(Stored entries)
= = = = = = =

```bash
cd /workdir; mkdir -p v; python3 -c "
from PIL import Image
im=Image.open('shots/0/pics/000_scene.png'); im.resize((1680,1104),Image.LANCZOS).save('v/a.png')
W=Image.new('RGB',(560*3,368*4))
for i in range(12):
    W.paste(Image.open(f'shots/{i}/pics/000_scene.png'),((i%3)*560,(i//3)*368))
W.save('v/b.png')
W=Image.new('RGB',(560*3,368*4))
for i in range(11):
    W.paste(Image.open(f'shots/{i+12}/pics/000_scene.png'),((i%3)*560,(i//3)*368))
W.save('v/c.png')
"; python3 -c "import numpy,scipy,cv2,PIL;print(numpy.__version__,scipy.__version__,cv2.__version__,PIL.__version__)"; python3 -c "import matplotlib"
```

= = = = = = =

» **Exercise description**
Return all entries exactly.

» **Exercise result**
```bash
cd /workdir; mkdir -p v; python3 -c "
from PIL import Image
im=Image.open('shots/0/pics/000_scene.png'); im.resize((1680,1104),Image.LANCZOS).save('v/a.png')
W=Image.new('RGB',(560*3,368*4))
for i in range(12):
    W.paste(Image.open(f'shots/{i}/pics/000_scene.png'),((i%3)*560,(i//3)*368))
W.save('v/b.png')
W=Image.new('RGB',(560*3,368*4))
for i in range(11):
    W.paste(Image.open(f'shots/{i+12}/pics/000_scene.png'),((i%3)*560,(i//3)*368))
W.save('v/c.png')
"; python3 -c "import numpy,scipy,cv2,PIL;print(numpy.__version__,scipy.__version__,cv2.__version__,PIL.__version__)"; python3 -c "import matplotlib"
```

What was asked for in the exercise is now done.